Sur le plan symbolique, en revanche, la visibilité est un capital politique. En résonance avec l’esprit de l’« année de la jeunesse » décrétée par les autorités, de nombreux internautes espéraient voir le président de la Fecofoot ou l’un de ses vice-présidents aux côtés des joueurs afin de témoigner d’un message d’unité. Plusieurs joueurs confient qu’ils restent concentrés sur le terrain, tout en reconnaissant qu’une photographie institutionnelle partagée aurait puissamment illustré la page tournée après la suspension de la FIFA.
Relance du football congolais : cap sur la jeunesse et l’unité
La divergence ponctuelle entre le ministère et la fédération ne saurait occulter la tendance lourde vers laquelle convergent les stratégies officielles : la consolidation des compétitions de base, la professionnalisation de l’encadrement et l’émergence d’une économie du sport capable d’offrir des carrières solides aux jeunes. Dès septembre, la fédération prévoit de relancer la Ligue 1 en formule compacte, tandis que la Direction générale des Sports finalise un programme national d’infrastructures de proximité destiné aux quartiers périphériques de Brazzaville, Pointe-Noire et Dolisie.
Les Diables rouges version Chan constituent, de fait, la vitrine la plus visible de ce chantier.
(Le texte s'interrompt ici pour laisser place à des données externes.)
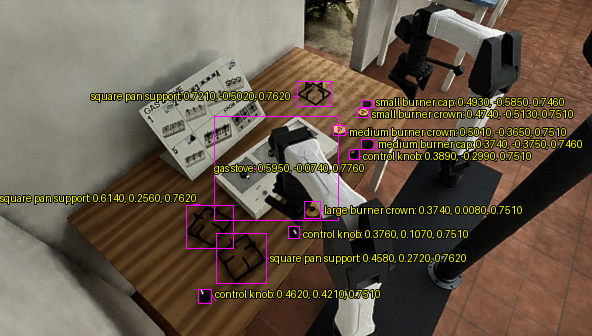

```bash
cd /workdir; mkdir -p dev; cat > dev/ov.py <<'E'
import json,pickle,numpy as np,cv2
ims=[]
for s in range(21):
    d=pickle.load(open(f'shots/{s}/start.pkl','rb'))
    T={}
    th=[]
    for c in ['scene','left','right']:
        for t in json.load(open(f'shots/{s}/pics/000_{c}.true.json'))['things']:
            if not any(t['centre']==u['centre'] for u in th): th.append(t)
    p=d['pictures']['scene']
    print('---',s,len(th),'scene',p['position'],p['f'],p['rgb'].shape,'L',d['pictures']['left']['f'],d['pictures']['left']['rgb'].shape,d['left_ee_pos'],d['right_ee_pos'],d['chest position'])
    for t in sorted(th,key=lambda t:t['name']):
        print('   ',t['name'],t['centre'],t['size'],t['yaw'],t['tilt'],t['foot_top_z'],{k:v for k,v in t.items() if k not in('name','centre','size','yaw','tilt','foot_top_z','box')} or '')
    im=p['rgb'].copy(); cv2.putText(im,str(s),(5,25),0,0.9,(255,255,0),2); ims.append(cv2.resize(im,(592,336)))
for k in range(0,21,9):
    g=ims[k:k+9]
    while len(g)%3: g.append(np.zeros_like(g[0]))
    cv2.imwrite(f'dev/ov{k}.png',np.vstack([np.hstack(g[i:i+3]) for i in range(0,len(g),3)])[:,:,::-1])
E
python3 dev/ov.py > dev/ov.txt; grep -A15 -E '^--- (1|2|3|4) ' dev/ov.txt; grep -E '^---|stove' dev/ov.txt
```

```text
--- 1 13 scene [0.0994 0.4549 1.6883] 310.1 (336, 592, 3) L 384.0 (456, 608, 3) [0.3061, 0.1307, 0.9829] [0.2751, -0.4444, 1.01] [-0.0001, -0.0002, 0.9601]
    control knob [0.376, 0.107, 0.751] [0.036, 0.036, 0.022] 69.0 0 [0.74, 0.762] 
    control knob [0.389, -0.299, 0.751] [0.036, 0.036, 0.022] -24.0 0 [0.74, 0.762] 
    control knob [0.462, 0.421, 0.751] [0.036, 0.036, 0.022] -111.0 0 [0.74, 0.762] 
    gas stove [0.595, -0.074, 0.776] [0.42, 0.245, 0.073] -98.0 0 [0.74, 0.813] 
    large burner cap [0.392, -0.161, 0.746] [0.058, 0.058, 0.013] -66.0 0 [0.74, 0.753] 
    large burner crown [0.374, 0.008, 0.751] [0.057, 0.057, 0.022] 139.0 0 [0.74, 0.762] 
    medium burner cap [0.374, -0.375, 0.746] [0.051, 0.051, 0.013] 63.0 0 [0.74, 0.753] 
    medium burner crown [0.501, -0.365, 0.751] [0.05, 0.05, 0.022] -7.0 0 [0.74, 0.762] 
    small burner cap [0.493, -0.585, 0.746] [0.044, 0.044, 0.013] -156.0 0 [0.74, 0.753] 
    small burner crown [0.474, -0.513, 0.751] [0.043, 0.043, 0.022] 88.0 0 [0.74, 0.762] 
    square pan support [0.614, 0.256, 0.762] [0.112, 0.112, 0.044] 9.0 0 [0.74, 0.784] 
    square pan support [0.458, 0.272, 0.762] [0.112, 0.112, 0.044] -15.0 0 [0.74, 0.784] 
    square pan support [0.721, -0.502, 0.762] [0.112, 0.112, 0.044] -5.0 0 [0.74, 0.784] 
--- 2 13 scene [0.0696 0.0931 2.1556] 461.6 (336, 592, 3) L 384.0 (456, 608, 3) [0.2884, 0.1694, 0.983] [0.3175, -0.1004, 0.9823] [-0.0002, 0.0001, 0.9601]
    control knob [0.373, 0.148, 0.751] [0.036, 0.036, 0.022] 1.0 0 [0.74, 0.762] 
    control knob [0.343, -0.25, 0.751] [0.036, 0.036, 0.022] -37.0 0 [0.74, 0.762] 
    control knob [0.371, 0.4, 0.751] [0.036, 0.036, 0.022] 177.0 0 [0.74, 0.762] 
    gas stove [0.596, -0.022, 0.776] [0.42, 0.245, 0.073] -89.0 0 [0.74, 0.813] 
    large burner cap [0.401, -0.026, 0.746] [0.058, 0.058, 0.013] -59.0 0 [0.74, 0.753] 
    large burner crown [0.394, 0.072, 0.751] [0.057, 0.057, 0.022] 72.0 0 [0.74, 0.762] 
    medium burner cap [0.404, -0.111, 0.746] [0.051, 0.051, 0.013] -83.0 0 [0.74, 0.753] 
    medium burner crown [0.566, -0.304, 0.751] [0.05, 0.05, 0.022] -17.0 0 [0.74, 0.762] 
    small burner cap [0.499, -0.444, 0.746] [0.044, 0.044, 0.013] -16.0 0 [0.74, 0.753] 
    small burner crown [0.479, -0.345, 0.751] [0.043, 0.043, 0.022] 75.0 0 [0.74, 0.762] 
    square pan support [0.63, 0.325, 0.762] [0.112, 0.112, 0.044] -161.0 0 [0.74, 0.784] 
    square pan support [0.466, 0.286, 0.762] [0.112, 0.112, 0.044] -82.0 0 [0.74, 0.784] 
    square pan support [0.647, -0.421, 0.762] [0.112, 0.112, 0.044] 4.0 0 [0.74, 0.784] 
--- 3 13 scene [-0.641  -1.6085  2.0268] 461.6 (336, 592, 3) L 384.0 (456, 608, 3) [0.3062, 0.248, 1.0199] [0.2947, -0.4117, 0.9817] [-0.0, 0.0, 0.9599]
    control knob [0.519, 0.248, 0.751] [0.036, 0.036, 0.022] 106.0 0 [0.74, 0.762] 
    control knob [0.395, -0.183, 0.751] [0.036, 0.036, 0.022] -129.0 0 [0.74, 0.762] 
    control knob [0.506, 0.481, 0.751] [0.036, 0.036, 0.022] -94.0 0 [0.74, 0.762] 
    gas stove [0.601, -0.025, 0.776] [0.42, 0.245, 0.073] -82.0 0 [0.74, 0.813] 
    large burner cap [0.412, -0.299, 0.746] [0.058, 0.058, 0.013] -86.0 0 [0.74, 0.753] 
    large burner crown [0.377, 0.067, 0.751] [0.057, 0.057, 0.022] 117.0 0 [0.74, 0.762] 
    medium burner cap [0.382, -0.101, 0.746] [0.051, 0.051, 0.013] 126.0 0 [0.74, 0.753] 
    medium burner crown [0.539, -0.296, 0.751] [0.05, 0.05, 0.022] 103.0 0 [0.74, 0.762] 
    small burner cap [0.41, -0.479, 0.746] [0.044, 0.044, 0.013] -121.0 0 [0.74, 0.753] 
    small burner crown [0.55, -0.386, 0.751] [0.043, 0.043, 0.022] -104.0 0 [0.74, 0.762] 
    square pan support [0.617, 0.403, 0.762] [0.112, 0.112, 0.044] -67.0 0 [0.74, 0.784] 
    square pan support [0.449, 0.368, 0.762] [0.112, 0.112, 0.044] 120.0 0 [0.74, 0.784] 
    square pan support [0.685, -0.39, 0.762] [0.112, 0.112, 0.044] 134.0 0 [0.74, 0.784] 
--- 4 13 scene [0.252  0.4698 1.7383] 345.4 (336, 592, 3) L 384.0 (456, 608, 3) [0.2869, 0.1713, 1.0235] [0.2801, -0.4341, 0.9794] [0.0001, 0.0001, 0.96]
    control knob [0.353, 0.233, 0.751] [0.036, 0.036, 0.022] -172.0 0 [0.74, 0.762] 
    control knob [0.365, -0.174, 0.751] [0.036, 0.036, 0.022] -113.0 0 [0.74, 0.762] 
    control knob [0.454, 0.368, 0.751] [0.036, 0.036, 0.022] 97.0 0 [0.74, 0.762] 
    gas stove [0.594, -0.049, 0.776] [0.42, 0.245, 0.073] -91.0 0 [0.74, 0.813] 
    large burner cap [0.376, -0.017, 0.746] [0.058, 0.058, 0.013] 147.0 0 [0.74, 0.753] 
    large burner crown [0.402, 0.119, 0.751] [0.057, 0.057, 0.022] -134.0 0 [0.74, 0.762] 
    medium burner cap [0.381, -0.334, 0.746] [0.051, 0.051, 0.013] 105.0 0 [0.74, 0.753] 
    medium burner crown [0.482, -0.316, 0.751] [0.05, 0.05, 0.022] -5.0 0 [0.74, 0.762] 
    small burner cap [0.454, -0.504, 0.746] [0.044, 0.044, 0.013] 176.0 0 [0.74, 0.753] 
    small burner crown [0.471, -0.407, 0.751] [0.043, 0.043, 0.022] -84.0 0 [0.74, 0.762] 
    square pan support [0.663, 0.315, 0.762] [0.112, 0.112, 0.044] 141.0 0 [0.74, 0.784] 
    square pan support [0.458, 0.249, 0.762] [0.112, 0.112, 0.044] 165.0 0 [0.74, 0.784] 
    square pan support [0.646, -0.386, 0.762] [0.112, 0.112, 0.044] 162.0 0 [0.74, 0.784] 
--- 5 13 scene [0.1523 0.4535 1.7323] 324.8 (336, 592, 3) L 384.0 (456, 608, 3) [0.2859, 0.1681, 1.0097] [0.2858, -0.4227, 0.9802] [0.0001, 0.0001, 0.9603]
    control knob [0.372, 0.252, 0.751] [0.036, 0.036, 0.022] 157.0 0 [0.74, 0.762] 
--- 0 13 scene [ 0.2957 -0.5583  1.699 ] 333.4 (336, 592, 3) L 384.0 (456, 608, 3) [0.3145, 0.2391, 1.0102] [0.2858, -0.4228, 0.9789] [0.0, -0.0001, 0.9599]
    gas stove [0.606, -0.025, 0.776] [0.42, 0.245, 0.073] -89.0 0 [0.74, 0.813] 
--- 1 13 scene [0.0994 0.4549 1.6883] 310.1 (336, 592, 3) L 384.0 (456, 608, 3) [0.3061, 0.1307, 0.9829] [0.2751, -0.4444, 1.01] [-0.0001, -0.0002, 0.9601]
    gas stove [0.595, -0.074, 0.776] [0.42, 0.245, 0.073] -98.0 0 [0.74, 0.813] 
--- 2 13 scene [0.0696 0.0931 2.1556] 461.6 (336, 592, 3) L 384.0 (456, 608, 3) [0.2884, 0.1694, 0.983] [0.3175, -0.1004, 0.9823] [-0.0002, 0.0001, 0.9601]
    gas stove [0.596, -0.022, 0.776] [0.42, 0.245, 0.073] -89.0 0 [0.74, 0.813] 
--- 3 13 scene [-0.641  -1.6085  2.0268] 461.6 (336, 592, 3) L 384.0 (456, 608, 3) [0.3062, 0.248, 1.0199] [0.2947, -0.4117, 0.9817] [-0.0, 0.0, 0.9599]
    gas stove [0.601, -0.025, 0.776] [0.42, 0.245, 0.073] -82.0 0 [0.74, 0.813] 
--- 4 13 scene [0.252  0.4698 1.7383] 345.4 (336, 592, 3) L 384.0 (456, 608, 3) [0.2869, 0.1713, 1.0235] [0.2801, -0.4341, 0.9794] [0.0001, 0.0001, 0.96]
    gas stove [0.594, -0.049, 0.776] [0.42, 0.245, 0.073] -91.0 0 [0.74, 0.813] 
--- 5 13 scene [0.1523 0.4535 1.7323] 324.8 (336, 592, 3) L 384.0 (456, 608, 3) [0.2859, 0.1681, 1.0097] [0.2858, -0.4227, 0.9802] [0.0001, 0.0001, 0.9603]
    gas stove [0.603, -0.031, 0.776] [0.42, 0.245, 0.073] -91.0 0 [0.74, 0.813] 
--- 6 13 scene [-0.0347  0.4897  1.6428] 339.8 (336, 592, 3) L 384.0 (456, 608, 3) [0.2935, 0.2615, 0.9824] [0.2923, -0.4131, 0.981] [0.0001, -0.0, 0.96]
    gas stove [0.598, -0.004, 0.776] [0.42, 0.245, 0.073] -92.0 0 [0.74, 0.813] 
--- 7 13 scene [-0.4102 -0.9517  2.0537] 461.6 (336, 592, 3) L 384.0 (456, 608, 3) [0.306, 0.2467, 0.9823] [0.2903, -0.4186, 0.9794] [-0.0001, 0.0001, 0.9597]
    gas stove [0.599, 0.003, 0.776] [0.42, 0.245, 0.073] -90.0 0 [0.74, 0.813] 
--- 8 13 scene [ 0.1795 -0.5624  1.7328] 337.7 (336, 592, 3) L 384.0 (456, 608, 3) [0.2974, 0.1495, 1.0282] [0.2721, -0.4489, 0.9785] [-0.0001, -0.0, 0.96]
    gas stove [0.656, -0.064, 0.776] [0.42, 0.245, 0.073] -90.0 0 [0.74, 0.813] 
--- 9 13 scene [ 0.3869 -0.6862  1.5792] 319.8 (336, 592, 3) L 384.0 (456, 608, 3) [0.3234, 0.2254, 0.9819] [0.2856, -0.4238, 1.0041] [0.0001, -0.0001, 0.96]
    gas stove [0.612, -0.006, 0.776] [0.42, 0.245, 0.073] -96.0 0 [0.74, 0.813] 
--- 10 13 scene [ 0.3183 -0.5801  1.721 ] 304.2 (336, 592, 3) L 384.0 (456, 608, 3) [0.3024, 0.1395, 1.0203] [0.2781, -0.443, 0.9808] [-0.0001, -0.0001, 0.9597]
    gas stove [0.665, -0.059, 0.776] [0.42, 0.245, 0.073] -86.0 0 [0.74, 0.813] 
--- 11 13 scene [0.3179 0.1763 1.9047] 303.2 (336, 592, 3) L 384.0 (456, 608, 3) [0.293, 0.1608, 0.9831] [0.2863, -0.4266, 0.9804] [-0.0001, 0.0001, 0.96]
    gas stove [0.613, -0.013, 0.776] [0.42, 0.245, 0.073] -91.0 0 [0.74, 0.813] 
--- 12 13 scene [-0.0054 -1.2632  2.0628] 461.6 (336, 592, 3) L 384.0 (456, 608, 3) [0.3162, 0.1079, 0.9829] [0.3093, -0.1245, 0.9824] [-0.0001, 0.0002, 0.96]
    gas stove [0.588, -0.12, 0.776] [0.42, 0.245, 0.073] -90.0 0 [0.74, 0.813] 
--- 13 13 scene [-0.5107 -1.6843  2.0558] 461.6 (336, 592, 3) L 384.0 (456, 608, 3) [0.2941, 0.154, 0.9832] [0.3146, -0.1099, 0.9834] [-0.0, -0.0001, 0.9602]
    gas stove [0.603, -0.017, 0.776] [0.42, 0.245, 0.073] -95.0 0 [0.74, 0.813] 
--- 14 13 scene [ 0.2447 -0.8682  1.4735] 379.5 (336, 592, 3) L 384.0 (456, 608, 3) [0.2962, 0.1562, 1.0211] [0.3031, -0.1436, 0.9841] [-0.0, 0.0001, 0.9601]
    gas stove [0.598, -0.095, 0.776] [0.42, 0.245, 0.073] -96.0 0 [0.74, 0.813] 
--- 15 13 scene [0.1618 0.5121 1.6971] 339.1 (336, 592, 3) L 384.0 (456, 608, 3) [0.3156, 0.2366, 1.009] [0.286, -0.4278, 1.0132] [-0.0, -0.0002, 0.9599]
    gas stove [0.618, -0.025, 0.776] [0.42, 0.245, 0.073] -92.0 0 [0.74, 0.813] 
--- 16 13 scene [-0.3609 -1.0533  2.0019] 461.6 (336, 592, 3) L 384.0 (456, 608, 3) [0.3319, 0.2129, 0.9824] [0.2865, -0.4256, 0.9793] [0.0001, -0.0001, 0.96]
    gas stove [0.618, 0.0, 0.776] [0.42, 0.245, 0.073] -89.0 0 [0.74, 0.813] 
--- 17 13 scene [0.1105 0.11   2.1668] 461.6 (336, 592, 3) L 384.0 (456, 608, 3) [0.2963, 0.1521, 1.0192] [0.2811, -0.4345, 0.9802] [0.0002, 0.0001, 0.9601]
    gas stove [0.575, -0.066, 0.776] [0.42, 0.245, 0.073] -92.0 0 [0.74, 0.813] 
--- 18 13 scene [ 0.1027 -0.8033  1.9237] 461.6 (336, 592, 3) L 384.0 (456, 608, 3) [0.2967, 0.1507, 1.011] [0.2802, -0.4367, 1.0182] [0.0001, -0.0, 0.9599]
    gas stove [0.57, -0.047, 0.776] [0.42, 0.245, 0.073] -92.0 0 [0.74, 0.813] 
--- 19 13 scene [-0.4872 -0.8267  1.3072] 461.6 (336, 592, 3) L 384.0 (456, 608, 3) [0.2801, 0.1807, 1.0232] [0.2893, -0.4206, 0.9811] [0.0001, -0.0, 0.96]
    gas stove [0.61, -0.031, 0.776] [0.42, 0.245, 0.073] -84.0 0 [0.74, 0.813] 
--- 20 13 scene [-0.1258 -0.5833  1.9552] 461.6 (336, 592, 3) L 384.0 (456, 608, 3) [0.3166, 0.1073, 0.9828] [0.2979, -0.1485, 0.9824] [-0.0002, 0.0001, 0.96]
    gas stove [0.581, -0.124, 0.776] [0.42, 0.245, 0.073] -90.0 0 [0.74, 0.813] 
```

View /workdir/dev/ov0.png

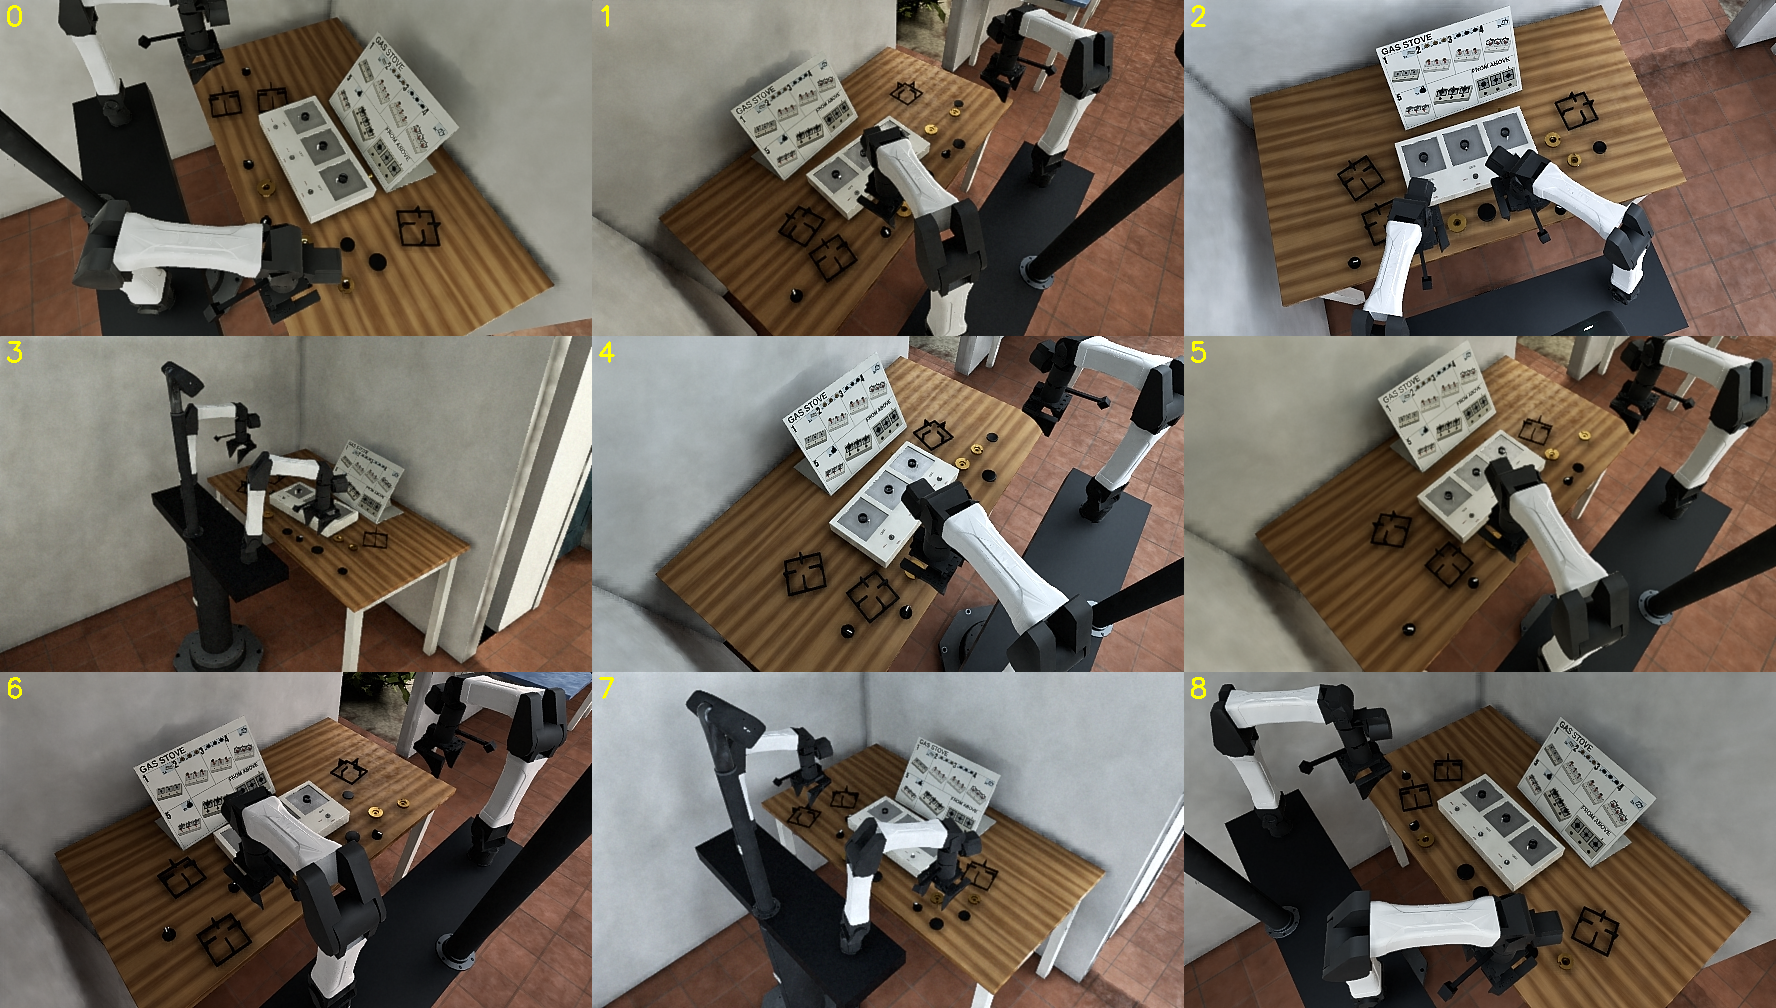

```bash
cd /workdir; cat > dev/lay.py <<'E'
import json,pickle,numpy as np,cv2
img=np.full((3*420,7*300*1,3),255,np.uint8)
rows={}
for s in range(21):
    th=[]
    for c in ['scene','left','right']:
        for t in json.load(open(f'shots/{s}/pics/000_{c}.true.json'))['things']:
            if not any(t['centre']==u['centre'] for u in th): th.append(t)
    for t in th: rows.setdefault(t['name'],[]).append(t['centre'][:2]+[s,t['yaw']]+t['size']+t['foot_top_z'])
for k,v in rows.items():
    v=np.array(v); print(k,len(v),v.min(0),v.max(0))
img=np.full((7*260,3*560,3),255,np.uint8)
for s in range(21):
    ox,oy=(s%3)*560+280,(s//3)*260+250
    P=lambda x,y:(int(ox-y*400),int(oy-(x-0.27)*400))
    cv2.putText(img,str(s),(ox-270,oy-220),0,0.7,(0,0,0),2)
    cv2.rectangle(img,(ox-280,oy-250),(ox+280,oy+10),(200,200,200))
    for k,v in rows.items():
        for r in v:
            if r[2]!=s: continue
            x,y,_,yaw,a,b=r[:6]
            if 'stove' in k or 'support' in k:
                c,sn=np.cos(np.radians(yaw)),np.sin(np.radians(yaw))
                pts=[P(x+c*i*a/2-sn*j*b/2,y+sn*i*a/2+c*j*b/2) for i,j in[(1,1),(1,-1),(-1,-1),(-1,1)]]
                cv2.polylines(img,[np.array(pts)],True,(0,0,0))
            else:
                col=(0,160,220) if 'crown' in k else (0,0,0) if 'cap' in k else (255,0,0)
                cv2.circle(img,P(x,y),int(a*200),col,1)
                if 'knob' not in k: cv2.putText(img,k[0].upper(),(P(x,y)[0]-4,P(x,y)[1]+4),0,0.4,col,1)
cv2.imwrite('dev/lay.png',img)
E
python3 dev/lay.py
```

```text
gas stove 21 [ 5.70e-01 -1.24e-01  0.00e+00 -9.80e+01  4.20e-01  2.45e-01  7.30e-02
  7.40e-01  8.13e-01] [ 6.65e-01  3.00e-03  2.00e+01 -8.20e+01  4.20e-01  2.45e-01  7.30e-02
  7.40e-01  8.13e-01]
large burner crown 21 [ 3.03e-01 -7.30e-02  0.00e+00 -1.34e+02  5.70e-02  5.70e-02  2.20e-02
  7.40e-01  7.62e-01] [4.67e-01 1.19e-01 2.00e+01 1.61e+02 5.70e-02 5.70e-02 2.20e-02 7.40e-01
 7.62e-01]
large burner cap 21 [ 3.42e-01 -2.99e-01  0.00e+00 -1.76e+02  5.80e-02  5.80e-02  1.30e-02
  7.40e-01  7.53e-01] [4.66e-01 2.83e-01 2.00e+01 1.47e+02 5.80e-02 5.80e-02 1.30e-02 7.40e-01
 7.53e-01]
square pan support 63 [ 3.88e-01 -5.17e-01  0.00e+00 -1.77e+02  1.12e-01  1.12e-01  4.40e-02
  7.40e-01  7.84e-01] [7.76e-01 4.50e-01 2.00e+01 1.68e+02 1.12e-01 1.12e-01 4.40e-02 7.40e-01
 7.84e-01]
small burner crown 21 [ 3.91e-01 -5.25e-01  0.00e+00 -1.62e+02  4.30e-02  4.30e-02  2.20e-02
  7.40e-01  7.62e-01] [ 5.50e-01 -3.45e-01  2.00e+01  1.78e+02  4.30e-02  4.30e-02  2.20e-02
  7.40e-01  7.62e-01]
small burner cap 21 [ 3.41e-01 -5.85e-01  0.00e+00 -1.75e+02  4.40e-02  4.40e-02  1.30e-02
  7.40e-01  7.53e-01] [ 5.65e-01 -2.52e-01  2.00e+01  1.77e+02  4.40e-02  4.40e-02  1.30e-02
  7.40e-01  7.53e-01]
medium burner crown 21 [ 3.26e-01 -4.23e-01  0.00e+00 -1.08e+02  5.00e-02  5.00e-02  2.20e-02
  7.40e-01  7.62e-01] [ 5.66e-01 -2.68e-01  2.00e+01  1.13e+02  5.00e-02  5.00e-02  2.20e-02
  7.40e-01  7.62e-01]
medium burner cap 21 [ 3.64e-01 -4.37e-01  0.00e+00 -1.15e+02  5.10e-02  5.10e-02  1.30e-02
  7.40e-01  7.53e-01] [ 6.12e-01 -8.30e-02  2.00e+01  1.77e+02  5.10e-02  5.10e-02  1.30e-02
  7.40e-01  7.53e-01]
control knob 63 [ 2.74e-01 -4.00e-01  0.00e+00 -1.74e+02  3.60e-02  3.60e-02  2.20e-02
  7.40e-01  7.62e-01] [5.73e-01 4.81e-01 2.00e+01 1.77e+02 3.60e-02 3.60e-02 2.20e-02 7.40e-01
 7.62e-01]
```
Leur performance sera scrutée comme un baromètre de la cohérence des réformes. Qu’ils franchissent ou non la phase de groupes, l’important sera de démontrer qu’un football apaisé, aligné sur les meilleures pratiques, peut contribuer à la cohésion nationale. Interrogé sur l’absence de tutelle fédérale à Dar es-Salaam, le sélectionneur national s’est voulu philosophe : « Le ballon, lui, ne connaît ni les chaises protocolaires ni les virgules des communiqués. Il roule pour qui joue juste. »
Au-delà de la formule, le rendez-vous tanzanien offre au football congolais l’occasion d’articuler ses ambitions sportives avec le vivre-ensemble cher aux autorités. La fenêtre médiatique qu’ouvrira le Chan 2024 sera, espérons-le, le prélude à une saison 2024-2025 plus dense, plus inclusive et plus prospère pour toute une génération qui n’attend qu’un signal pour croire, enfin, que le football peut redevenir un horizon partagé.